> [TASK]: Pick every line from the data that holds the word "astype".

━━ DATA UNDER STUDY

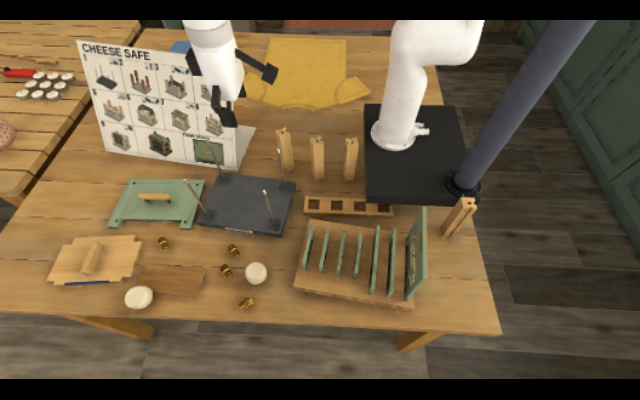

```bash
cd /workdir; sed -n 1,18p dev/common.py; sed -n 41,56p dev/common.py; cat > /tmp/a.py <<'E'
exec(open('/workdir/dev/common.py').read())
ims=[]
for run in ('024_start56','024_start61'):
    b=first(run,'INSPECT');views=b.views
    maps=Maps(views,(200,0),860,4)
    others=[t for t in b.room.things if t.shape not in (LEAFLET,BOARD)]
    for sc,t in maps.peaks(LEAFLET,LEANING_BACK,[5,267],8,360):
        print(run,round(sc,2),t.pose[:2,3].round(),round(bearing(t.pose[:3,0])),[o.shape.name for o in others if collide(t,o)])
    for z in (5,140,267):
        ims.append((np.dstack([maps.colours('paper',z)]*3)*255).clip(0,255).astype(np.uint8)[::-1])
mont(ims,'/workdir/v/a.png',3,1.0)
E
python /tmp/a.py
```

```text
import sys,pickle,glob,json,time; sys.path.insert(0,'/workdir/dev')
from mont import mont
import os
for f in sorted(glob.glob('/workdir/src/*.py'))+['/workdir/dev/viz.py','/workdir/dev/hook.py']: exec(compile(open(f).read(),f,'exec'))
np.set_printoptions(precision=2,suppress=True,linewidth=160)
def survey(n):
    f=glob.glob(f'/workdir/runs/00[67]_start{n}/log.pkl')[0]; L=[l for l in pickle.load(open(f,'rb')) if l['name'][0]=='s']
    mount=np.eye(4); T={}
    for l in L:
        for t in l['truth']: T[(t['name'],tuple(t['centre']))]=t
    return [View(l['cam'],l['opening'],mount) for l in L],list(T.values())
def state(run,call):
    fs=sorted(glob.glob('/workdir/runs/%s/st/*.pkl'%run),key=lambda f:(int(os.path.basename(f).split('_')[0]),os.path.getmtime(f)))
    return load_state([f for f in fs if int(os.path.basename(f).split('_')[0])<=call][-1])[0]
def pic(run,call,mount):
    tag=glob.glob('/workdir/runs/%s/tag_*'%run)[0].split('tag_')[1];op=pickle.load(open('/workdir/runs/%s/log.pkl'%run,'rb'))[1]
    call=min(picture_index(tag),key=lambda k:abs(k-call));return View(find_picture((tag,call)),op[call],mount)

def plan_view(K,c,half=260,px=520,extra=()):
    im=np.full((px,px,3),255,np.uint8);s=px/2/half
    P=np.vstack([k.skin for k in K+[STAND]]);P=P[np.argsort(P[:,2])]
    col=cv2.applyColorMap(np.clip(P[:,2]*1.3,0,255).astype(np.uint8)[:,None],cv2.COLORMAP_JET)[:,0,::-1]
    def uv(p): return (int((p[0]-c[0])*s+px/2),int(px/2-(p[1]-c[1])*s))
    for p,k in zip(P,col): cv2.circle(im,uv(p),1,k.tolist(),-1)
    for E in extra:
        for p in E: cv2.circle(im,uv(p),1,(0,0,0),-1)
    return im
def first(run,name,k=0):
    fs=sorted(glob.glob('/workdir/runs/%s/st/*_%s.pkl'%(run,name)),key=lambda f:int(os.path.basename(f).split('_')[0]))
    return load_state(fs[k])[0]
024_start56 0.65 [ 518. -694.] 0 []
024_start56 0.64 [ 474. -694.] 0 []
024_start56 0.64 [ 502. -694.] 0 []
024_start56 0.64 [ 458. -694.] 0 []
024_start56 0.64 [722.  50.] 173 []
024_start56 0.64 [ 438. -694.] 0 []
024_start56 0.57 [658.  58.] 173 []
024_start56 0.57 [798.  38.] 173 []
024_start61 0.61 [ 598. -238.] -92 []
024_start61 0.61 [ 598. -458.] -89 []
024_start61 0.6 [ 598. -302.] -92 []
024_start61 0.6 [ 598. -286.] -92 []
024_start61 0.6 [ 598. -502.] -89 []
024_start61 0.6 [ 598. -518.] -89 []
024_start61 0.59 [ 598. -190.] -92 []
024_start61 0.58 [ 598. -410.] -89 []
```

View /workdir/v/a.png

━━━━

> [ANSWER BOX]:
        ims.append((np.dstack([maps.colours('paper',z)]*3)*255).clip(0,255).astype(np.uint8)[::-1])
    col=cv2.applyColorMap(np.clip(P[:,2]*1.3,0,255).astype(np.uint8)[:,None],cv2.COLORMAP_JET)[:,0,::-1]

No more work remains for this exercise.